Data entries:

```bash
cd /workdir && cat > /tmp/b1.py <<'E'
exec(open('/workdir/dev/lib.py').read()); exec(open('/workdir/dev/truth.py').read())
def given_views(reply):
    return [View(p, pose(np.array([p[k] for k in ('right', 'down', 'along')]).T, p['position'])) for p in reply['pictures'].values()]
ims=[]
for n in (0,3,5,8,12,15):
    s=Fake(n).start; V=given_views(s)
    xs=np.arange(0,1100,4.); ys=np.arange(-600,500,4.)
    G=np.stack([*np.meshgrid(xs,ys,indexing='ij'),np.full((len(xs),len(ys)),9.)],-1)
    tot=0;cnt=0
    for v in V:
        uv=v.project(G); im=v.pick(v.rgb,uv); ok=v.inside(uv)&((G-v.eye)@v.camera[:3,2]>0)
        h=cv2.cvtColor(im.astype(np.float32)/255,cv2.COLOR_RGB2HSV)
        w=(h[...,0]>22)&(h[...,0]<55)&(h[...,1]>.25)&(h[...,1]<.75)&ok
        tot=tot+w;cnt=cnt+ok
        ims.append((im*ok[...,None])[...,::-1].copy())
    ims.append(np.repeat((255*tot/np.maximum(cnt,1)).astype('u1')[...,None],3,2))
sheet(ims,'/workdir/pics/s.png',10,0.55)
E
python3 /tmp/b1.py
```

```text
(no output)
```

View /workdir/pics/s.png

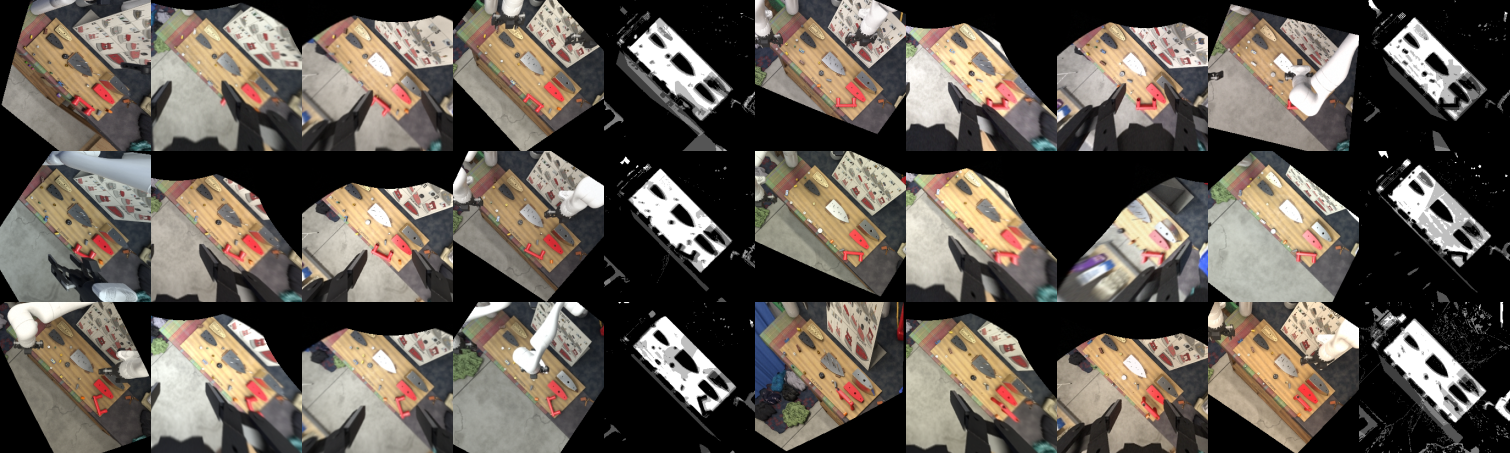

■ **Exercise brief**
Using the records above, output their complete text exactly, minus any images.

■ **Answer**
```bash
cd /workdir && cat > /tmp/b1.py <<'E'
exec(open('/workdir/dev/lib.py').read()); exec(open('/workdir/dev/truth.py').read())
def given_views(reply):
    return [View(p, pose(np.array([p[k] for k in ('right', 'down', 'along')]).T, p['position'])) for p in reply['pictures'].values()]
ims=[]
for n in (0,3,5,8,12,15):
    s=Fake(n).start; V=given_views(s)
    xs=np.arange(0,1100,4.); ys=np.arange(-600,500,4.)
    G=np.stack([*np.meshgrid(xs,ys,indexing='ij'),np.full((len(xs),len(ys)),9.)],-1)
    tot=0;cnt=0
    for v in V:
        uv=v.project(G); im=v.pick(v.rgb,uv); ok=v.inside(uv)&((G-v.eye)@v.camera[:3,2]>0)
        h=cv2.cvtColor(im.astype(np.float32)/255,cv2.COLOR_RGB2HSV)
        w=(h[...,0]>22)&(h[...,0]<55)&(h[...,1]>.25)&(h[...,1]<.75)&ok
        tot=tot+w;cnt=cnt+ok
        ims.append((im*ok[...,None])[...,::-1].copy())
    ims.append(np.repeat((255*tot/np.maximum(cnt,1)).astype('u1')[...,None],3,2))
sheet(ims,'/workdir/pics/s.png',10,0.55)
E
python3 /tmp/b1.py
```

```text
(no output)
```

View /workdir/pics/s.png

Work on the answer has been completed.